Mengapa saya bilang nilai tinggi atau rendah urusan belakangan. Karena aku pernah membaca sebuah posting di Instagram mengenai pengalaman seseorang yang mendapat nilai rendah. Isinya kurang lebih seperti ini. Pada postingan tersebut seseorang mendapatkan IPK yang rendah dan dia pun bertanya kepada dosen “mengapa saya mendapatkan nilai c? Padahal saya sudah mengerjakan tugas setiap hari, rajin masuk kelas dan mengikuti ujian serta duduk didepan” . Dan dosen tersebut pun menjawab bahwa beliau heran kenapa ada mahasiswa bisa protes jika diberi nilai C karena merasa sudah masuk kelas dan mengerjakan tugas dan lain sebagainya. Bagi dosen memberikan nilai A maupun B itu mudah. Hanya saja itu akan menjadi beban bagi mahasiswa itu sendiri. Karena jika kemampuan mahasiswa tidak sebanding dengan nilai yang ada di atas kertas dengan keilmuannya. Yang nantinya akan dipertanggungjawabkan dalam dunia pekerjaan. Selain itu, memberikan nilai A bukan sebuah penghargaan tapi sebagi pecutan atau dorongan bagi mahasiswa itu sendiri. Nilaimu sebagus itu kamu bisa apa? Beda dosen dan beda kebijakan.

Dosen memberikan nilai harus membedakan mana mahasiswa yang rajin, cerdas dan kreatif.  Dosen tersebut juga bercerita dulu saat saya kuliah S1 dan saya malah pernah mendapatkan nilai d. Beliau menyadari bahwa dia memang masuk kuliah tapi mengerjakan tugas alakadarnya karena sibuk organisasi. Dan masuk dalam mahasiswa yang rajin tapi tidak cerdas apalagi kreatif. Perasaan sedih karena mendapatkan nilai jelek pasti ada tapi beliau menerima dan tidak protes. Beliau mendapatkan kesempatan untuk dapat melanjutkan S2 dan beliau mendapatkan IPK 4 . Di akhir masa kuliah ternyata beliau juga mendapatkan nilai b tetapi hanya satu, puncaknya di mana beliau dinyatakan sebagai mahasiswa terbaik saat upacara yudisium. Menurut beliau, pertanyaan yang baik itu bukan berapa nilaimu tapi apa skill yang kamu miliki. Percuma memiliki nilai bagus tapi tidak memiliki skill, lebih baik nilai biasa-bisa saja tapi memiliki skill yang luar biasa. Kuliah harus mengutamakan kemampuan, keilmuan, dan  keahlian bukan cuma membanggakan nilai. Beliau juga menjelaskan  saat ini lebih banyak minuman rasa jeruk dibandingkan air jeruk beneran, makanan rasa sapi di bidang daging sapi sungguhan sehingga jangan sampai kampus yang bertugas mencetak Agent of Change malah ikutan industri makanan dan minuman.  Judulnya sari jeruk tapi cuma air diwarnai dan ditambah perasan jeruk, gelarnya saja sarjana tapi dituntut skill nggak bisa.  Besarlah karena namamu, bukan karena nama kampusmu.

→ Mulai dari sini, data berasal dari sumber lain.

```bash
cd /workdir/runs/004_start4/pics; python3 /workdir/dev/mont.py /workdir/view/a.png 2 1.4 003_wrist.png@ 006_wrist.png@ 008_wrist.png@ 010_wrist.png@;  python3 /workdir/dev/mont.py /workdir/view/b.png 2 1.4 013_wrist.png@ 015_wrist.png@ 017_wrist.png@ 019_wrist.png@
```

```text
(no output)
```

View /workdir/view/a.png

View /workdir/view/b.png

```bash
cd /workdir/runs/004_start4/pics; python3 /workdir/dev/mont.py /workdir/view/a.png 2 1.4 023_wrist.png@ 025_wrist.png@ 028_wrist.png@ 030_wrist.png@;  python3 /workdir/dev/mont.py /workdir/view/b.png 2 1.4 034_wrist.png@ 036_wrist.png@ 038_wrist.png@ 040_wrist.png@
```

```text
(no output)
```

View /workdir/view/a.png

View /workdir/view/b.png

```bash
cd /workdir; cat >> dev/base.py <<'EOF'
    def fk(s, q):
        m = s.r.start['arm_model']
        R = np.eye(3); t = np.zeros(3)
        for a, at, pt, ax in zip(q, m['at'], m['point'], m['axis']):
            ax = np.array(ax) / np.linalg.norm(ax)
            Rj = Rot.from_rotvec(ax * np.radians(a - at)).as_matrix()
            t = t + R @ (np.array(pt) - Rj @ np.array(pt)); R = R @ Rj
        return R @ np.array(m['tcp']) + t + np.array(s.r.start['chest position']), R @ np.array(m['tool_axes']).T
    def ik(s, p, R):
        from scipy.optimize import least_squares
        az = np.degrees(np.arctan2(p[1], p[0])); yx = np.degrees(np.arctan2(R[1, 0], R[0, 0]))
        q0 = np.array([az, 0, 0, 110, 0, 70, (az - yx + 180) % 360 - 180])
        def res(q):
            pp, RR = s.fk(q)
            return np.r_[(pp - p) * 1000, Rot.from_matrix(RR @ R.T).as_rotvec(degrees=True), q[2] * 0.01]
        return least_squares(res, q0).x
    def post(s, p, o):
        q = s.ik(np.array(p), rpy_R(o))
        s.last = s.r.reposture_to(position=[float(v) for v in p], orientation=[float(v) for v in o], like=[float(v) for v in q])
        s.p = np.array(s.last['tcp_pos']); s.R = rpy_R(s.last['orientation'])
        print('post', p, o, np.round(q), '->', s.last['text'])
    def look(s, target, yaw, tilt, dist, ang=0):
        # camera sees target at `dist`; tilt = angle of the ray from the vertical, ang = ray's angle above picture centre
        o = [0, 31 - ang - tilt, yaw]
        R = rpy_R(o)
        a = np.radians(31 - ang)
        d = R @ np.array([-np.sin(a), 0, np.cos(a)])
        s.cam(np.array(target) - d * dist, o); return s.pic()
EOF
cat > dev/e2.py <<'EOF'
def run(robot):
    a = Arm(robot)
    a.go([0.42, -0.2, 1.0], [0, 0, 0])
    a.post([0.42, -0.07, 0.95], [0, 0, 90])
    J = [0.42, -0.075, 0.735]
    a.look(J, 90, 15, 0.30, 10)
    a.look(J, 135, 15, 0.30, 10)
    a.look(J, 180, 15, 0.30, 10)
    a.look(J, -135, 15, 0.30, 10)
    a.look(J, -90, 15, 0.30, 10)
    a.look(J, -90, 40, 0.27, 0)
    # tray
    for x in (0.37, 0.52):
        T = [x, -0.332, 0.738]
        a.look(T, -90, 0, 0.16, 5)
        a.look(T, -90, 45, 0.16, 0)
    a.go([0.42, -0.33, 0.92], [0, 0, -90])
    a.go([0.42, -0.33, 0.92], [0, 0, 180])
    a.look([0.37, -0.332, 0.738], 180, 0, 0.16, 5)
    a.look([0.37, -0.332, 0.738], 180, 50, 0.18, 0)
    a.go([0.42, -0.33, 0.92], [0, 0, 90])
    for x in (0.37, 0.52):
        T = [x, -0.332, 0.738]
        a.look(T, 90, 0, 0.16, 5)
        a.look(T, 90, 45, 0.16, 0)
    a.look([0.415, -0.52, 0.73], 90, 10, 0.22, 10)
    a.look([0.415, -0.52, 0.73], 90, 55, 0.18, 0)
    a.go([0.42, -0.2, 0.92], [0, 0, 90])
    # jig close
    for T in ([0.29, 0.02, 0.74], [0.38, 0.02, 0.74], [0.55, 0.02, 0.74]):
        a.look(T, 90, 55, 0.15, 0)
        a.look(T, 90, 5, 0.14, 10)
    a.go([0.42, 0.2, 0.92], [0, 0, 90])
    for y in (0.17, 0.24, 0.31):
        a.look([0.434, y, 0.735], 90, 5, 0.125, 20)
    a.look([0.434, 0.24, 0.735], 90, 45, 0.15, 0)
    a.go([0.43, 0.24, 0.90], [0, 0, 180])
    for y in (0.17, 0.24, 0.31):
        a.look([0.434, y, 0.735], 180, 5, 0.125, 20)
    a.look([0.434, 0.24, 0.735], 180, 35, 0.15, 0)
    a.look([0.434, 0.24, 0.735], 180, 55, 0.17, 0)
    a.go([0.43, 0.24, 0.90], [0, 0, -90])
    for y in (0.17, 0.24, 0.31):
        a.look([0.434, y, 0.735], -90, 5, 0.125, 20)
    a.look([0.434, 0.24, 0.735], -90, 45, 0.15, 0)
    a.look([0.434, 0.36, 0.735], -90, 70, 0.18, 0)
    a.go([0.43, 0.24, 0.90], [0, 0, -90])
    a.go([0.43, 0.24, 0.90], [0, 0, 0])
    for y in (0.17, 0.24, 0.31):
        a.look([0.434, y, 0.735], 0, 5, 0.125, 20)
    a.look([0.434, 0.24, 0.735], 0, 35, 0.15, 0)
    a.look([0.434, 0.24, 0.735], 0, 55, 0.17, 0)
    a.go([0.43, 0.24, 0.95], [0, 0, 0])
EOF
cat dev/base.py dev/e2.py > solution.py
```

Jadi, dari sanalah saya memiliki pandangan tentang dunia perkuliahan. Tidak hanya bertanggung jawab pada diri sendiri tapi kita juga harus bertanggung jawab kepada orang tua. Saya sendiri belum bisa menghasilkan uang dan masih dibiayai oleh orang tua saya pada kuliah ini. Terkadang sedih belum bisa memberikan apa-apa kepada orang tua saya, tetapi saya malah sering meminta  kepada orang tua saya. Hingga hal yang bisa saya lakukan saat ini adalah kuliah yang benar, menjaga pergaulan dan belajar sebanyak-banyaknya agar saya bisa cepat lulus dan mendapat hasil yang terbaik serta membanggakan kedua orang tua saya. Kita sebagai mahasiswa juga harus bertanggung jawab kepada masyarakat. Mahasiswa adalah Agent Of Change. Perubahan yang dilakukan mahasiswa harus memiliki dampak kepada masyarakat. Menurut saya sebagai mahasiswa dampak apa yang sudah kamu berikan kepada masyarakat sekitar karena sejatinya manusia yang sukses adalah manusia yang memberikan banyak manfaat kepada masyarakat sekitarnya.